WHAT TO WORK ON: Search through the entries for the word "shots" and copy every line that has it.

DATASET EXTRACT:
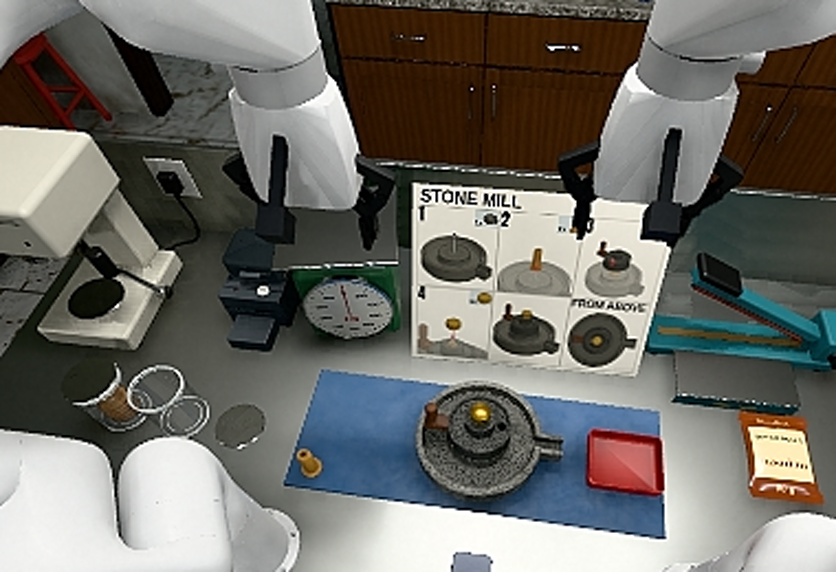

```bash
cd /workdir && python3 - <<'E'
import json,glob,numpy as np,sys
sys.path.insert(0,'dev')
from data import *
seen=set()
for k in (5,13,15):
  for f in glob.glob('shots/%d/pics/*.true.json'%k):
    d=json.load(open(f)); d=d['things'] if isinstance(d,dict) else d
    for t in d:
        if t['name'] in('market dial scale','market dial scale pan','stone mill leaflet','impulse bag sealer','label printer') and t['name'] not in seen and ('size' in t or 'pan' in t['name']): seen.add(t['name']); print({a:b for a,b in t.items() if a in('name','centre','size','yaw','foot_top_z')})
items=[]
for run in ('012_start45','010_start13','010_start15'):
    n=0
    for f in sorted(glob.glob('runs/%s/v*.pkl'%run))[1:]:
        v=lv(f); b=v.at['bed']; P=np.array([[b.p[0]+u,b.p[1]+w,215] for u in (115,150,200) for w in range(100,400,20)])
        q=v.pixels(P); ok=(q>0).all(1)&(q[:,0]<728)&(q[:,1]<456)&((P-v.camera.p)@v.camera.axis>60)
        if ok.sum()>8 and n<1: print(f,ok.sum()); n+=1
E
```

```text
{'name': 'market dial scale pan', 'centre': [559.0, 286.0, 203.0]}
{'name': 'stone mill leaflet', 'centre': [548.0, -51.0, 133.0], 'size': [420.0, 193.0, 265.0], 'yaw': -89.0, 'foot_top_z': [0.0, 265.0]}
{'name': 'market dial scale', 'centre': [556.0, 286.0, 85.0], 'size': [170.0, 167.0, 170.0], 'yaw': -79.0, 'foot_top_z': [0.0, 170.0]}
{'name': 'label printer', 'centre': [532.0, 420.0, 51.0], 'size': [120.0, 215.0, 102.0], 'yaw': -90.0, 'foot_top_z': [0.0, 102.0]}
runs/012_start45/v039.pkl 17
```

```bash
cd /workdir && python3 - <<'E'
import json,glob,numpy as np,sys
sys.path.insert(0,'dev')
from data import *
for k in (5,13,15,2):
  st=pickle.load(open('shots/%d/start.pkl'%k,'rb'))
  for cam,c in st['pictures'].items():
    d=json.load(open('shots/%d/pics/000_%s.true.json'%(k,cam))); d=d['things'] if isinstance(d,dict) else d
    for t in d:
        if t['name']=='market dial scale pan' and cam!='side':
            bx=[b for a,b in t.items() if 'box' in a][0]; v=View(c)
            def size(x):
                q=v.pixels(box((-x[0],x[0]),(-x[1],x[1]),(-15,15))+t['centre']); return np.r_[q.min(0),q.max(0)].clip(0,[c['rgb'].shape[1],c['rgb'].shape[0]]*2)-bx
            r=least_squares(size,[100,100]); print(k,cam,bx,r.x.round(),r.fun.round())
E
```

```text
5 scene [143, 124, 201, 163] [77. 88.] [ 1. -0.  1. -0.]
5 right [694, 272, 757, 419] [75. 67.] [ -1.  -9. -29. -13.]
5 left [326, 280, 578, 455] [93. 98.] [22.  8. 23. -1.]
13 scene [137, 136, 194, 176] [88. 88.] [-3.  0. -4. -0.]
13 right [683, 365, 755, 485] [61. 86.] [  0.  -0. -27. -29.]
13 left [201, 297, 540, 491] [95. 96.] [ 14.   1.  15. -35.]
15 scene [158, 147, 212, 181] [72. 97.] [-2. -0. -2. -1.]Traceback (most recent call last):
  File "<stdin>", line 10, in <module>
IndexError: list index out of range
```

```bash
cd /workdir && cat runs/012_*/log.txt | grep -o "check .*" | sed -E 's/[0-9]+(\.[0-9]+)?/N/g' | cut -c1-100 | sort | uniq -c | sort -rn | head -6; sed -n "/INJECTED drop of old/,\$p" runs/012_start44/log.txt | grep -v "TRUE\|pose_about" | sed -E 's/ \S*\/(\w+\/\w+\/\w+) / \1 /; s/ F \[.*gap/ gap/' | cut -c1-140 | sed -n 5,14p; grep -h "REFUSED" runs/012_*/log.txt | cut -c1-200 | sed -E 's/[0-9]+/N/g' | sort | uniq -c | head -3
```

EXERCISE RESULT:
  for f in glob.glob('shots/%d/pics/*.true.json'%k):
  st=pickle.load(open('shots/%d/start.pkl'%k,'rb'))
    d=json.load(open('shots/%d/pics/000_%s.true.json'%(k,cam))); d=d['things'] if isinstance(d,dict) else d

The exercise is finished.